Forced evictions and illegal housing demolitions have become the norm for people in the overcrowded Angolan capital. The Angolan government says it is waging "a sustained war against chaotic urbanisation", but this appears to have become a war against poor people.

The most extreme examples are in Luanda, a city bursting at the seams. Around half a million people lived in Angola's capital in 1975, when the Portuguese moved out. Now, with many forced into the city to escape the country's 27-year civil war, 5 million jostle for space, of whom three-quarters live in informal settlements with little or no documentation or land tenure.

Angola has experienced fast economic growth, due to a booming oil and diamond trade. But the war left a ravaged infrastructure and weakened political and social institutions. Luanda is now one of the world's most expensive cities, yet an estimated two-thirds of the people living there exist on less than $2 a day. Since 2002, forced evictions and the demolition of poor areas to make way for shopping centres and gated condominiums for Angola's elite have been recurrent themes. Postwar infrastructure and development are undoubtedly necessary in this chaotic and crowded place, but at what cost?

Sitting outside her tin shack in what is left of Cambamba II neighbourhood, where she has lived for 47 years, a Luandan grandmother says she and the other inhabitants had cultivated land over the years to grow their own food, but police and government bulldozers have destroyed her home five times, together with all her possessions. "We lost the bed, the pans, our stove – the people who pushed down the houses took them. They came with dogs and guns and they flattened everything."

Across the road the new houses, now renamed "Nova Vida" (New Life), are like a dystopian 1950s suburbia – matching pastel colours and manicured front lawns surrounded by the shacks of the dispossessed.

In the Banga We neighbourhood next door, a 36-year-old man who had put all his savings into building a home for his wife and baby son saw it reduced to rubble, without warning, with no compensation and no alternative. "They came without bringing documents," he says. "They would come early in the morning, around 5am or 6am, and would start tearing down the buildings. There was no way of defending our homes because they were armed." He has rebuilt his house more than 10 times.

Between 2002 and 2006, Christian Aid partner SOS Habitat and Human Rights Watch documented (pdf) more than 18 mass evictions on the outskirts of Luanda alone. More than 3,000 homes were destroyed, leaving 20,000 people homeless. In 2009, the homes of an estimated 15,000 people in the capital were destroyed. In the runup to last year's presidential election, the evictions stopped. But they have since started again; in February, 5,000 residents were forcibly evicted in Maiombe, on the outskirts of Luanda.

When Navi Pillay, UN high commissioner for human rights, visited Angola for the first time last month, she highlighted this worrying lack of land tenure or land rights.

But she also pointed towards a possible solution: a vibrant civil society. However, it's not easy being a human rights defender in Angola. Members of several of Christian Aid's partner organisations have been threatened and jailed. They put their lives at risk each day in their efforts to protect the most vulnerable people, yet they achieve great things.

SOS Habitat works with the residents of Banga We and Cambamba I and II, helping them to engage with the authorities. As a result of eight years of campaigning, the government has finally built the community new homes in Zango. In the neighbourhood of Wenji Maka, SOS Habitat has also helped the community to successfully lobby the authorities for a school, a clinic and water pumps.

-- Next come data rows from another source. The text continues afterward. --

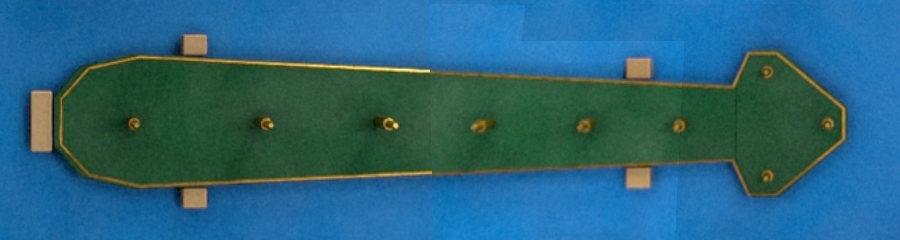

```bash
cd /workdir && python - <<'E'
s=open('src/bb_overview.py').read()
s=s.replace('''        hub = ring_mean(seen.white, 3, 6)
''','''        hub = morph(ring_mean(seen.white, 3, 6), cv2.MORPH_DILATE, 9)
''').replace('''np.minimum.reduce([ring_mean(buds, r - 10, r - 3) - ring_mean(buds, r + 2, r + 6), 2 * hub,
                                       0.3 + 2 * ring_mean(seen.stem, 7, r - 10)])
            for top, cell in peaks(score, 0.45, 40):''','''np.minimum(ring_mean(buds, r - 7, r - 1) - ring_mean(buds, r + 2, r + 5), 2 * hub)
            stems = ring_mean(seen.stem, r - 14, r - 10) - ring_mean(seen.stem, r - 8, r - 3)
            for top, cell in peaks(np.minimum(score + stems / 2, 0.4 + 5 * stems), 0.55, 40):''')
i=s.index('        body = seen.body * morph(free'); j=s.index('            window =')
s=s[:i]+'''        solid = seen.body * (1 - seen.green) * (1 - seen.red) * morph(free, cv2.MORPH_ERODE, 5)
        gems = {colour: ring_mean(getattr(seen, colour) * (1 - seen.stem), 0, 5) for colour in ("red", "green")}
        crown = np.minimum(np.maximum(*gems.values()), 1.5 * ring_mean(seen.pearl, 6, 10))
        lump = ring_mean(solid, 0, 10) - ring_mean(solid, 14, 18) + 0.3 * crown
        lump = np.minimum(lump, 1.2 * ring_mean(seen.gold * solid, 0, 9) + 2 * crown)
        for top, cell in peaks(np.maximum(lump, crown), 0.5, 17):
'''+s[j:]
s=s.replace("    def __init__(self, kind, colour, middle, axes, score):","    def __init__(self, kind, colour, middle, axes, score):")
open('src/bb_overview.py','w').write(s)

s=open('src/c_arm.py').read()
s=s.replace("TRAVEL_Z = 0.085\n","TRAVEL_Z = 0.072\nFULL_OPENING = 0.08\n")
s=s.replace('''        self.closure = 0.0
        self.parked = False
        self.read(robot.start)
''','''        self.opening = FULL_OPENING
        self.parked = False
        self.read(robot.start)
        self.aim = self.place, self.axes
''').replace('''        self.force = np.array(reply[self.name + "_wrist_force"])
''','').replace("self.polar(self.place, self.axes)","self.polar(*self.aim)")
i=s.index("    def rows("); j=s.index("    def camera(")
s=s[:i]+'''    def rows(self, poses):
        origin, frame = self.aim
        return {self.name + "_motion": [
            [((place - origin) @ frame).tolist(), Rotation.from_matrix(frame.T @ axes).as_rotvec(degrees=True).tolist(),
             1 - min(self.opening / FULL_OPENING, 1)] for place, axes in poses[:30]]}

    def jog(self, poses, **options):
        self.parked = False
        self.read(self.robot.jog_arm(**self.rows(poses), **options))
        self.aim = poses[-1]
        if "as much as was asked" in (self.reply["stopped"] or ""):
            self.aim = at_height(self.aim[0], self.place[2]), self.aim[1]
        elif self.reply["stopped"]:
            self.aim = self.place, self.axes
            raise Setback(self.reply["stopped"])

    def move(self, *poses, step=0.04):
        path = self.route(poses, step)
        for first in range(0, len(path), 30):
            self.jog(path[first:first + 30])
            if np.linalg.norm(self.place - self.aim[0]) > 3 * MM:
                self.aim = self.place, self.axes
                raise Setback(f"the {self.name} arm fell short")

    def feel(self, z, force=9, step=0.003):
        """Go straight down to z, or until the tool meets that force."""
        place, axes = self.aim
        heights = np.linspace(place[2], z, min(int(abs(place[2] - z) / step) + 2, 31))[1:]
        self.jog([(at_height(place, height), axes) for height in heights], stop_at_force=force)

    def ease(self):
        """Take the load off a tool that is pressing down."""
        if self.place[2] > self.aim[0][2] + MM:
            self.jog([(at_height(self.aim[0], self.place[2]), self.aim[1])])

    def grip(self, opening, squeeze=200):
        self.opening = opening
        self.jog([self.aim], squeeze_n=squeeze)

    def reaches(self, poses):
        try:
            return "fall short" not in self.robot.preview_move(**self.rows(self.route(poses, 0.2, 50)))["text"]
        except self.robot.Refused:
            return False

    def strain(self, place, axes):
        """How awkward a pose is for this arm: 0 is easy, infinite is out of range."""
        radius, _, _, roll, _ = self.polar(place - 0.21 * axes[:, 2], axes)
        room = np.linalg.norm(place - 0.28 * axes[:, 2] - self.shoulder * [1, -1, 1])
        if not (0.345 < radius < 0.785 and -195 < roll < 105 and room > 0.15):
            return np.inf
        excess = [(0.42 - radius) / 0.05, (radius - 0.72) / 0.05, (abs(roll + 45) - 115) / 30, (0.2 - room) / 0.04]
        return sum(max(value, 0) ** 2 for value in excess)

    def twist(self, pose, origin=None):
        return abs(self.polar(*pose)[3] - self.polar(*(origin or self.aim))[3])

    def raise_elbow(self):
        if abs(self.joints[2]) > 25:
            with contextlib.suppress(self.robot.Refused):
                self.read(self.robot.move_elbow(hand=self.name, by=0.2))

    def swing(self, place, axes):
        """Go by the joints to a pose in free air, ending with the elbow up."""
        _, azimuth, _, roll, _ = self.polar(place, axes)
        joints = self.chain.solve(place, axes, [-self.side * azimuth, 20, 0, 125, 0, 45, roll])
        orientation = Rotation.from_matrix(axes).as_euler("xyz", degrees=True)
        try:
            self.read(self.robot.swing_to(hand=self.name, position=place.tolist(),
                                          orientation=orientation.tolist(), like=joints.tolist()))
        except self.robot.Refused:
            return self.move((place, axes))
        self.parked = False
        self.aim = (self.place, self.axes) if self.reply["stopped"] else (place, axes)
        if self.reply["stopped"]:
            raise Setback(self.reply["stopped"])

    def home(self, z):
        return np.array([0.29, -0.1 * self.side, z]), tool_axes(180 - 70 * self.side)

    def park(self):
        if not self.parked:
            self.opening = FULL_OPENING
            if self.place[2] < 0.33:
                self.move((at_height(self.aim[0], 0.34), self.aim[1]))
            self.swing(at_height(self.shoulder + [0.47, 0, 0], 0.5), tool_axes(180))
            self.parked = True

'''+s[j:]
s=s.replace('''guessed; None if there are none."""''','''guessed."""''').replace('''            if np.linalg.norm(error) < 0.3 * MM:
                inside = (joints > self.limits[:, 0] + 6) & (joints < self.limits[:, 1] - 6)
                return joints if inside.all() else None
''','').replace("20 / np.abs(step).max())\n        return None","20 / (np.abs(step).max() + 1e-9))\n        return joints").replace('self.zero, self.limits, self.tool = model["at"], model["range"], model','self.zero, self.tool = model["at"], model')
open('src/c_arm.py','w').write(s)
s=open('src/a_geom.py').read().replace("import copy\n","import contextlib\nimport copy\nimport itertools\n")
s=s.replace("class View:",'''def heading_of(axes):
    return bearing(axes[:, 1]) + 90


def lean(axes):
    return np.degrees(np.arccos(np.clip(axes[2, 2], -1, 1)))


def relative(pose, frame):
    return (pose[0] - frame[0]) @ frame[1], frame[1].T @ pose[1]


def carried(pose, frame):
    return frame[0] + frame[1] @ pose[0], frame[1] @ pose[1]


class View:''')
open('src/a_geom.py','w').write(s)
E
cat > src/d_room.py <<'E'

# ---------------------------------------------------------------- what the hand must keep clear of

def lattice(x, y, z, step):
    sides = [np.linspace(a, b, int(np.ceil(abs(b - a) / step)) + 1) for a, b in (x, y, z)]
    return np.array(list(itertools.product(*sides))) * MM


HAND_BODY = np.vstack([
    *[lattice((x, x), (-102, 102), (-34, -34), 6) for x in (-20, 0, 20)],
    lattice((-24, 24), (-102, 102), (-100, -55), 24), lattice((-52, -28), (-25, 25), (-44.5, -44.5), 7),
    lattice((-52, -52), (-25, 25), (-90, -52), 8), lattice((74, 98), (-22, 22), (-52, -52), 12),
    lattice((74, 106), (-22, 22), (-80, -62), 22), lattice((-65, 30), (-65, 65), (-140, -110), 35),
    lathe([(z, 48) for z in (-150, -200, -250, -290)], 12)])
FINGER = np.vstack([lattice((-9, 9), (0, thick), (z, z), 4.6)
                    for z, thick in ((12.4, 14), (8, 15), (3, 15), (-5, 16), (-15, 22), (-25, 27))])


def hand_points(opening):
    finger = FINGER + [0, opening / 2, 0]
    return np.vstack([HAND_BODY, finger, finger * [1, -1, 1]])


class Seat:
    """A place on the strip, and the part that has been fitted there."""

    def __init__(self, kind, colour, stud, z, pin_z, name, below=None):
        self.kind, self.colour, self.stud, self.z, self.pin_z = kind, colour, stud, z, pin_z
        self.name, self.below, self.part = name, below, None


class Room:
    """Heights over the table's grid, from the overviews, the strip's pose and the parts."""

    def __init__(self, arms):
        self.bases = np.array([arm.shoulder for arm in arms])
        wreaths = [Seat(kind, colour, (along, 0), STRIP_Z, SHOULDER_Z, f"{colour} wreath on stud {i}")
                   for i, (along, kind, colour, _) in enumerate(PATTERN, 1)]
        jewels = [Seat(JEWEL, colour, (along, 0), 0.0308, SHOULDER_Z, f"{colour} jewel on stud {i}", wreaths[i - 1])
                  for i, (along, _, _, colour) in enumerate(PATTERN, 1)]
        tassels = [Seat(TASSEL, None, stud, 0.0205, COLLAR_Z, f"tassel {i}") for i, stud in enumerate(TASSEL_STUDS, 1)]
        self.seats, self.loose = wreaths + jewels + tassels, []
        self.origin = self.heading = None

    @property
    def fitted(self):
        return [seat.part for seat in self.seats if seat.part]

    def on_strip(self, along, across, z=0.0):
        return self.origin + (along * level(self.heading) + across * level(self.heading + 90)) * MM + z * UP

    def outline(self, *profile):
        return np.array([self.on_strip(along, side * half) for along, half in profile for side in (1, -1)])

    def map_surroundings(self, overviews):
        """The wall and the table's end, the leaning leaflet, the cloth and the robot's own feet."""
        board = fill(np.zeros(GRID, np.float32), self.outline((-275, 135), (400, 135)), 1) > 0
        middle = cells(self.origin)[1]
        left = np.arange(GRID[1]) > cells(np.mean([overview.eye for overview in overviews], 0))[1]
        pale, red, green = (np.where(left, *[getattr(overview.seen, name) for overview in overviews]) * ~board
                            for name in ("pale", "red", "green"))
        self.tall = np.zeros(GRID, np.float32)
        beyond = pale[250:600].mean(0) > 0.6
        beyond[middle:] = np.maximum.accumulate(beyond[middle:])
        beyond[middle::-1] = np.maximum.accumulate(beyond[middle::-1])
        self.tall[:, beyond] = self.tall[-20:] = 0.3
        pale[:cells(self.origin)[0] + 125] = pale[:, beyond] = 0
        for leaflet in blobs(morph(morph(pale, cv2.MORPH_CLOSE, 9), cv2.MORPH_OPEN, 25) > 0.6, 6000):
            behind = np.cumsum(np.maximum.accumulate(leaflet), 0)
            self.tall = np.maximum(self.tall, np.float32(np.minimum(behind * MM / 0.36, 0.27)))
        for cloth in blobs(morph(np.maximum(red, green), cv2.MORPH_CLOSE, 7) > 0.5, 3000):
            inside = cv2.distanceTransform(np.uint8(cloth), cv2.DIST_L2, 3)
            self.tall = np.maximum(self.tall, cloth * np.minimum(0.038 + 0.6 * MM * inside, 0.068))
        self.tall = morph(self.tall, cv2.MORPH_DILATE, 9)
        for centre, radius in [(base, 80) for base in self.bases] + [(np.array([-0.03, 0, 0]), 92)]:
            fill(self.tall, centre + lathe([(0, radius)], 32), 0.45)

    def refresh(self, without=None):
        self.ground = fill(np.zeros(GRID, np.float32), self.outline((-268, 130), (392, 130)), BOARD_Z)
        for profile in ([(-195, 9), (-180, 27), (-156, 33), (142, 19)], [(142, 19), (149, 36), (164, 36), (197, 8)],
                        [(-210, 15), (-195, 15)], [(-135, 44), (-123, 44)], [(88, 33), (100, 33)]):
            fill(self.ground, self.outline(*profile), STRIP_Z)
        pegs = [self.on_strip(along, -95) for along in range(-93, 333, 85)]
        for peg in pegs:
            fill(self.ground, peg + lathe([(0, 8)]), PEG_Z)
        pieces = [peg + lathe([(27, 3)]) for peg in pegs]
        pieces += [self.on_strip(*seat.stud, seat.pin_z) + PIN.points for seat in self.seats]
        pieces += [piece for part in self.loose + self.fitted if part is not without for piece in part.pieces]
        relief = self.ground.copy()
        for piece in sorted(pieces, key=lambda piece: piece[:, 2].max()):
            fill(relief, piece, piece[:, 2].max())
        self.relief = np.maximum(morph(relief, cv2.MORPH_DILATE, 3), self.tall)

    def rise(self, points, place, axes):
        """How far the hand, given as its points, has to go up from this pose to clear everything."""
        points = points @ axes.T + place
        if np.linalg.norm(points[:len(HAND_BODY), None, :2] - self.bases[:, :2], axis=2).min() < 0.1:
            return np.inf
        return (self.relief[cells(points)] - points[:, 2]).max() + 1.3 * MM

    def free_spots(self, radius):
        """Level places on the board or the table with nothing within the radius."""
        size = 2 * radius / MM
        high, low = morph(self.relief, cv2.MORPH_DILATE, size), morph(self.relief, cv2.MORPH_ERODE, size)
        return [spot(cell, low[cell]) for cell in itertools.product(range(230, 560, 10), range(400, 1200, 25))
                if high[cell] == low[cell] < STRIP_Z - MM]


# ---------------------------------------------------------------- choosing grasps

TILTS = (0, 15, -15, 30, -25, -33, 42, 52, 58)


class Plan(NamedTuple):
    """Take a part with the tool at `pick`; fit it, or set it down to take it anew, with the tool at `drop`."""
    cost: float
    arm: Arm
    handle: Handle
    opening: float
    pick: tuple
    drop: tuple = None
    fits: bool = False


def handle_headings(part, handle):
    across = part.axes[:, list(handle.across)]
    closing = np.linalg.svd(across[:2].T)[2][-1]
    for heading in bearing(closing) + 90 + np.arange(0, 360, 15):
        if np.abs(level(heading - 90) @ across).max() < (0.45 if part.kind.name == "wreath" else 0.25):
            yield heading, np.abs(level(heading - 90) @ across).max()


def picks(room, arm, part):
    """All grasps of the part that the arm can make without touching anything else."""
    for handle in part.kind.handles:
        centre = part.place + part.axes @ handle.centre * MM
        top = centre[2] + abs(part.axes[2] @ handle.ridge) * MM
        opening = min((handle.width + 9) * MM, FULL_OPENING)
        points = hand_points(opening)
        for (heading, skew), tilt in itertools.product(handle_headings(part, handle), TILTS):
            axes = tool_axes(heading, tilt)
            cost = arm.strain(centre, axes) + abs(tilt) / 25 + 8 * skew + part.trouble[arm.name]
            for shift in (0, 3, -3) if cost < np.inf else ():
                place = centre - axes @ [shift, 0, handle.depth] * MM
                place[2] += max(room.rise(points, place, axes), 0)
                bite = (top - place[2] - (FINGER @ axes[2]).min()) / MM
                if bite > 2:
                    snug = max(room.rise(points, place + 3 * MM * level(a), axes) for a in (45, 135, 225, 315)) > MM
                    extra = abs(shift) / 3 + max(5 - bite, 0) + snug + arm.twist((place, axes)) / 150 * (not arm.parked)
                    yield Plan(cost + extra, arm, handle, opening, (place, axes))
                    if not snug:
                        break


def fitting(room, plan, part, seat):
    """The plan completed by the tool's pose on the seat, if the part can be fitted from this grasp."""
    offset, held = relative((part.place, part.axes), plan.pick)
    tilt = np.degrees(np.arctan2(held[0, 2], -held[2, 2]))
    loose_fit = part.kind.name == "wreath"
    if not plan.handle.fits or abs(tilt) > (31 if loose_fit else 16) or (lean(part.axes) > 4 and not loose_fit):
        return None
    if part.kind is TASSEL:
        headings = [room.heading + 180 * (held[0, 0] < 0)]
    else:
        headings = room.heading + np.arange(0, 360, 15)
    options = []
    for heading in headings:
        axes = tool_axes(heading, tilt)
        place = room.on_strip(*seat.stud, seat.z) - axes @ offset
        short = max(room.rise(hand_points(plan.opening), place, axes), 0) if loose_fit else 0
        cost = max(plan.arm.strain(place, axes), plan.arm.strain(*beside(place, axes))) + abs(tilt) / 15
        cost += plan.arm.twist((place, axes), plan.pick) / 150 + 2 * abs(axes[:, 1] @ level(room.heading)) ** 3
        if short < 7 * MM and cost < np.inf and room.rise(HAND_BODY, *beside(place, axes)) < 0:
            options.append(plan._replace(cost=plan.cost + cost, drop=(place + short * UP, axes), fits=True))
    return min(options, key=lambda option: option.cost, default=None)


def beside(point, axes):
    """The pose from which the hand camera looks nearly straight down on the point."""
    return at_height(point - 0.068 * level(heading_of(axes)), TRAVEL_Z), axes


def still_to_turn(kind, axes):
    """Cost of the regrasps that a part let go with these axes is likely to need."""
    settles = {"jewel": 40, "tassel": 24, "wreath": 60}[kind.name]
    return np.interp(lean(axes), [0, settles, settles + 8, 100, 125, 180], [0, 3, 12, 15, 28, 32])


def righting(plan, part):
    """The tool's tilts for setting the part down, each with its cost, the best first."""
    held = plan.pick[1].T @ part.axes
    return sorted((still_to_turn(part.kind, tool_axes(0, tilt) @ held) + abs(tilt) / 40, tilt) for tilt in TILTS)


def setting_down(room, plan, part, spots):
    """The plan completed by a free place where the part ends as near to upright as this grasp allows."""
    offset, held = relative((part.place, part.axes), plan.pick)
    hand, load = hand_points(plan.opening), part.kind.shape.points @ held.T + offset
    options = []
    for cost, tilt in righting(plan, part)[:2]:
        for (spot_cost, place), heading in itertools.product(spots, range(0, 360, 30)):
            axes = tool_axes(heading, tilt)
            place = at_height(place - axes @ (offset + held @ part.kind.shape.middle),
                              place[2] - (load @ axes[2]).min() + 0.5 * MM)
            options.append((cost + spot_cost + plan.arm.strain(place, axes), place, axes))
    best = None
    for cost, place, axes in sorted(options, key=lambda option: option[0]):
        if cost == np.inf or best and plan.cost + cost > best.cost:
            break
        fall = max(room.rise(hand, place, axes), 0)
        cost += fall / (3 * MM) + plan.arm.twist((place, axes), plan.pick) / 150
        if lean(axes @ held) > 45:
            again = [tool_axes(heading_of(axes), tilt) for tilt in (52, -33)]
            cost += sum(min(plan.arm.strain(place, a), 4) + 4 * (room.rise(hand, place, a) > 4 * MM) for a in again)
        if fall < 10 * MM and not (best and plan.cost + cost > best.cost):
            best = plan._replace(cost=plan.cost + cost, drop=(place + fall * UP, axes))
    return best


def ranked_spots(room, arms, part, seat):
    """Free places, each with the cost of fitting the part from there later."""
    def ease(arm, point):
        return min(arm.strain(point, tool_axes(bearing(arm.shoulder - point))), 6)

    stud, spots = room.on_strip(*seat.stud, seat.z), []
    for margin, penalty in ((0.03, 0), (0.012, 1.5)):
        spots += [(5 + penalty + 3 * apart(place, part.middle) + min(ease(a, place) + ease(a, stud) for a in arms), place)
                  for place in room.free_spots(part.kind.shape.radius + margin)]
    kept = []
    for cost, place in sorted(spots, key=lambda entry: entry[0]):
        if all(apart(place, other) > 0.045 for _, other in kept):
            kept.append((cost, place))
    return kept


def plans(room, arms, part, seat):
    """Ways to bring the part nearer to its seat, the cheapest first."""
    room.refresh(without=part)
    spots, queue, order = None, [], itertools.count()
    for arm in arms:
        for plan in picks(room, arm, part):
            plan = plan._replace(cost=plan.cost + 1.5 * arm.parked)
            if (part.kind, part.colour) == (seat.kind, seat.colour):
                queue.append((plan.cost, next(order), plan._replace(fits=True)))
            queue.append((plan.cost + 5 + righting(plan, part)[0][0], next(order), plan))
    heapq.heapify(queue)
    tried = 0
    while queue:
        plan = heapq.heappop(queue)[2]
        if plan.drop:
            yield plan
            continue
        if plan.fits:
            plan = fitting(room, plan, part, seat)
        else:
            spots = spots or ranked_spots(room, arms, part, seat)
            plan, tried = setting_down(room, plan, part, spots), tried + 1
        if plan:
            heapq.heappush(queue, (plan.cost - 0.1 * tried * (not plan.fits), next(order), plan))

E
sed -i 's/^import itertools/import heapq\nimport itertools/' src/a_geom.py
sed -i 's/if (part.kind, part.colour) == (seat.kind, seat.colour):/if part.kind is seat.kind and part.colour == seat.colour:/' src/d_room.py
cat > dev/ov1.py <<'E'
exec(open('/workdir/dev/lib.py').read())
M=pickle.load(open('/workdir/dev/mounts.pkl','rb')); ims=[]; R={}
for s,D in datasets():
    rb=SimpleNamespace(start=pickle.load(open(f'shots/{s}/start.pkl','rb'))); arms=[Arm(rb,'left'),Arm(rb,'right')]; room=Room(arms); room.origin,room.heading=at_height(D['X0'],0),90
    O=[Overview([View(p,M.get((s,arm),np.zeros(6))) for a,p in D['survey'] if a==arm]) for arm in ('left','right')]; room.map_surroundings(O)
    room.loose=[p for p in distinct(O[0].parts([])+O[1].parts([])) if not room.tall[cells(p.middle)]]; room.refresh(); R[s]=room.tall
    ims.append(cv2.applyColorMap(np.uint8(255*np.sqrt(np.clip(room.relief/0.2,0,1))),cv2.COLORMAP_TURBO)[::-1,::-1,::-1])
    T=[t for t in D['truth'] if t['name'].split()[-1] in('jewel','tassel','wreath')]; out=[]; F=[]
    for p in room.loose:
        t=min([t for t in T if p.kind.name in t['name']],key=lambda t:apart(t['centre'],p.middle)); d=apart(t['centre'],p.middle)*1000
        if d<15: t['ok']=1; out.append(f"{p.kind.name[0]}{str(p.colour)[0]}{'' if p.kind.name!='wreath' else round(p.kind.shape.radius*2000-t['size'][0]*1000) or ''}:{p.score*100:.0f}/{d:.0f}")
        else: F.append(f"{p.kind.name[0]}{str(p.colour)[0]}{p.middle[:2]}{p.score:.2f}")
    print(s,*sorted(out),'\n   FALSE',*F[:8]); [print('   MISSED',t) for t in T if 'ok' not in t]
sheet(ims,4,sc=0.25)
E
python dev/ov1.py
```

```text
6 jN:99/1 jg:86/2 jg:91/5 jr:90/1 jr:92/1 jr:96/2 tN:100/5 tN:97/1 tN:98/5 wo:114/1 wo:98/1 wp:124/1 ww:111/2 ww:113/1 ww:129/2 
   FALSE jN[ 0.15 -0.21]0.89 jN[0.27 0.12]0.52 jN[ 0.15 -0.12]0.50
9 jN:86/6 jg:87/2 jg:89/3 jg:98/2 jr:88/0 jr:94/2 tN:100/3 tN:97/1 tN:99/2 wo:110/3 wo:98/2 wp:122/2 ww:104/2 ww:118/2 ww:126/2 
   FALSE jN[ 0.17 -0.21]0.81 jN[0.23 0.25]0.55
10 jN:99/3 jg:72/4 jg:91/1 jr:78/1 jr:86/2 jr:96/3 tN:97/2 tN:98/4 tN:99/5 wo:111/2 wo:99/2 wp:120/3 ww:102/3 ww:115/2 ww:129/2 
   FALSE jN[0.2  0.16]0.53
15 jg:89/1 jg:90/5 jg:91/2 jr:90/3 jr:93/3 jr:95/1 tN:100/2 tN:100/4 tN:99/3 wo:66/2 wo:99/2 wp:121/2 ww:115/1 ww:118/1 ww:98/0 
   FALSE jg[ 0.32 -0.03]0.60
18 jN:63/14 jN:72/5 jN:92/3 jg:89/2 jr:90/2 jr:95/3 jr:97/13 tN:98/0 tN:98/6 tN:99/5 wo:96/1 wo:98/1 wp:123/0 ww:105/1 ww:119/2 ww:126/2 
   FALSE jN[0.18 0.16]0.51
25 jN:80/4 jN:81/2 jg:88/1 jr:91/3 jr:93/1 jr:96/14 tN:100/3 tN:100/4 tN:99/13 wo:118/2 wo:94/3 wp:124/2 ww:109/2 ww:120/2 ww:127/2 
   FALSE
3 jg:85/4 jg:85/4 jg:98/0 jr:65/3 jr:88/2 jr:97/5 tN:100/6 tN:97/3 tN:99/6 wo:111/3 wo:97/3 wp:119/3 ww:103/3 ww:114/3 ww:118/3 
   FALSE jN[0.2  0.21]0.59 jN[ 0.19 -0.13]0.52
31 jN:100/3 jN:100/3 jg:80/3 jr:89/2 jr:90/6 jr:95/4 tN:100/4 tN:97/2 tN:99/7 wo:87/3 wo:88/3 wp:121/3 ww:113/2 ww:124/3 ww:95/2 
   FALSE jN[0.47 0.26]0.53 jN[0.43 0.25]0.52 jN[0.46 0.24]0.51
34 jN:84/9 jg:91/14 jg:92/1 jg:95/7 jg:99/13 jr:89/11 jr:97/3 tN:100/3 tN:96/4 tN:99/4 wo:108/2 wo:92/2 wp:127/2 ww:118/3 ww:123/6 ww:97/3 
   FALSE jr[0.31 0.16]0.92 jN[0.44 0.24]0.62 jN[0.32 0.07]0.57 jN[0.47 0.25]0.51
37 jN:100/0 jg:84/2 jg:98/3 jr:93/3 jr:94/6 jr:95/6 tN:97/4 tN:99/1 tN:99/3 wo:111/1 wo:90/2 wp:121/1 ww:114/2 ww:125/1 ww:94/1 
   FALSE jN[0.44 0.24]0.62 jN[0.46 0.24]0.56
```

SOS Habitat works with other associations to lobby at national and international levels, and members met Pillay to tell her about their work. They had previously delivered a letter to the Angolan parliament, highlighting the role of provincial authorities in exacerbating housing and other social problems through repeated demolitions and evictions, which damage the fabric of society, and promote insecurity and violence.

They demanded that the government fully adhere to the constitution and national and international laws, including halting the illegal housing demolitions. They are seeking a guarantee of judicial intervention for acts of demolition carried out without adequate rehousing and compensation. SOS Habitat is appealing to the government to initiate proper participatory urban planning processes to build a better future for all Angolan citizens. It is through the work of organisations like SOS Habitat that change will come.